Occidente verso Oriente:

l’Alto Adige e il Giappone

BOLZANO – Museo Civico – Via Cassa di Risparmio 14

venerdì 12 maggio – ore 18

Vestizione del kimono con conferenza-commento

Tomoko Hoashi – Rossella Marangoni

Rossella Marangoni

Vestizione del kimono

着物

Il kimono (letteralmente “cosa che si indossa, indumento”, da mono, cosa e ki, radice del verbo kiru, indossare), è il costume nazionale giapponese che si indossa in ogni occasione seguendo un preciso codice. Il kimono ha mantenuto la stessa forma originaria che risale al periodo Nara (VIII sec.), epoca ancora sotto l’influenza culturale della Cina dei Tang. Una pezza di tessuto che, chiusa sovrapponendo il lato sinistro a quello destro, forma con l’angolo delle maniche una grossa T. Viene tenuto chiuso dall’uso di una lunga fascia variamente annodata, l’obi. Questo circonda più volte il corpo femminile stringendolo in una sorta di elegante corazza, va annodato a una altezza prestabilita (variabile a seconda dell’età della donna) e legato sulla schiena per mezzo di un nodo la cui forma cambierà a seconda dell’occasione e dell’età di chi lo indossa. Il kimono è costituito da varie parti, ciascuna delle quali ha un nome specifico: hada-juban (abbigliamento intimo), naga-juban (sottoveste), han’eri (colletto decorativo). Ed è accompagnato da vari accessori fra cui i tabi, calze infradito bianche che ben si adattano alle calzature tradizionali, gli zōri.

Ogni donna giapponese, quando indossa il kimono, segue un codice che le permette di scegliere il kimono adatto all’occasione, cui accostare correttamente lo obi e gli accessori più indicati. Questo codice, che potremmo definire una vera e propria grammatica del kimono, si declina attraverso alcune variabili da tenere sempre presenti: il livello di formalità, l’età, la stagione. L’età di chi lo indossa è un importante elemento condizionante la scelta del kimono. Questa determina sia il tipo che i colori e i motivi decorativi. Una giovane donna nubile, in occasione di cerimonie (per esempio Capodanno o la Cerimonia per la maggiore età, il 15 gennaio) indosserà sempre il furisode (lett. “maniche fluttuanti”), o  kimono dalle maniche ampie e lunghe sino a un metro, mentre una donna sposata indosserà il tomesode, con le maniche più corte. Inoltre la posizione del disegno sul kimono è indicativa dell’età della donna: più i disegni sono collocati in basso, verso l’orlo, più si addicono alle donne mature le quali, per quanto riguarda i colori, prediligeranno toni smorzati.
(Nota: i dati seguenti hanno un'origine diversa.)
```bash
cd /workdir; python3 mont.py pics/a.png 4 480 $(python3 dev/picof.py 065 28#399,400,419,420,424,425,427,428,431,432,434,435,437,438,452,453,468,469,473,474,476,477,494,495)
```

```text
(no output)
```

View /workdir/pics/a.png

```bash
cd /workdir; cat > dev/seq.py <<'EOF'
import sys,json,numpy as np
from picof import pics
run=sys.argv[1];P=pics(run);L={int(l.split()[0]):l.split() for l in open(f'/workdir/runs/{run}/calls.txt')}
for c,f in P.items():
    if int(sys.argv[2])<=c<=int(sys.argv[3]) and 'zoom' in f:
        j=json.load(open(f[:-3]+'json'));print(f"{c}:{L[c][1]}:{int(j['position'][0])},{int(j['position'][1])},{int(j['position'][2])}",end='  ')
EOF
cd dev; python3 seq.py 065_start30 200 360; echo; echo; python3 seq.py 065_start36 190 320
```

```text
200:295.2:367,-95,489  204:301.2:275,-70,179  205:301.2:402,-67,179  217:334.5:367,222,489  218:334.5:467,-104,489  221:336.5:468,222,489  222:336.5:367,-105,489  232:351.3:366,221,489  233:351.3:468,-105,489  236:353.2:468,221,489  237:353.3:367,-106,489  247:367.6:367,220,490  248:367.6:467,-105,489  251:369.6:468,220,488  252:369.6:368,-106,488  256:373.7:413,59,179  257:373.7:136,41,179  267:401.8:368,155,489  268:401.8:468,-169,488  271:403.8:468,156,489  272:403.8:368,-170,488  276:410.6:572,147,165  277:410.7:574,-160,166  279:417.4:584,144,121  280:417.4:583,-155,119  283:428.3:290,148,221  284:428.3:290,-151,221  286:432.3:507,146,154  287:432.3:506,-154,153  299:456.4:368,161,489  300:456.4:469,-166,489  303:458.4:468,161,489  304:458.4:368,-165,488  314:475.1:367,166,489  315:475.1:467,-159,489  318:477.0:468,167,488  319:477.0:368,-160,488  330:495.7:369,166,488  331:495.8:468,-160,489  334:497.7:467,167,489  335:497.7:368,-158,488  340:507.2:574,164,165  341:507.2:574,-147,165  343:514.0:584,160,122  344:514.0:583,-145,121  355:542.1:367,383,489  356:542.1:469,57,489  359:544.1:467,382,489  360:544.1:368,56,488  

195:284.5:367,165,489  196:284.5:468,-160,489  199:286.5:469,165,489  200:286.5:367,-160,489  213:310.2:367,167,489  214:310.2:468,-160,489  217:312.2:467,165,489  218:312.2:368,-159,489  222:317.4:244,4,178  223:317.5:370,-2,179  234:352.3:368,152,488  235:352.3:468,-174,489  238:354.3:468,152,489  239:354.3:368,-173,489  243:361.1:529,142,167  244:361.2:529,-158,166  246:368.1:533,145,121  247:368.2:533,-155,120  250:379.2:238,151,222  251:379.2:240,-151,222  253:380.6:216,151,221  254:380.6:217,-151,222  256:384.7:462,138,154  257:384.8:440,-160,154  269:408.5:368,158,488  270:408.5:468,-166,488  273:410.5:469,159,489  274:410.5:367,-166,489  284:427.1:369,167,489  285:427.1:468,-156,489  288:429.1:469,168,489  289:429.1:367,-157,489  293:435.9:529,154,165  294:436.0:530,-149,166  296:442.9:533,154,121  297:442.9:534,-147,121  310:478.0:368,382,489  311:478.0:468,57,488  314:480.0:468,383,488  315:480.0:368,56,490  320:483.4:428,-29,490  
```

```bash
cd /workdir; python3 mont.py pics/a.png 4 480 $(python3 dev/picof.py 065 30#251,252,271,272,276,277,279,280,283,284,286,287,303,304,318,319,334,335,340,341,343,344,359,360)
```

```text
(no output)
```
Ma saranno poi le stagioni a dettare la scelta dei colori, dei motivi decorativi, oltre ovviamente che del tipo di kimono, che sarà più o meno pesante. La quantità e la complessità delle parti che compongono il kimono e la lunghezza e pesantezza dell’obi fanno sì che a volte si reputi necessaria la presenza di una persona che aiuti a indossarlo. La vestizione del kimono diventa allora una vera e propria cerimonia il cui rituale rimanda alla tradizione estetica classica del Giappone.

In occasione di Occidente verso Oriente, la vestizione del kimono verrà presentata dalla maestra Tomoko Hoashi con il commento di Rossella Marangoni, dell’Associazione Italiana per gli Studi Giapponesi (Aistugia).

 

Prenotazione posti presso il Museo civico: tel. 0471997960.

Per informazioni: associazioneartbolzanobozen@gmail.com

Organizzazione: Associazione Art Bolzano/Bozen

Con il patrocinio del Consolato Generale del Giappone a Milano.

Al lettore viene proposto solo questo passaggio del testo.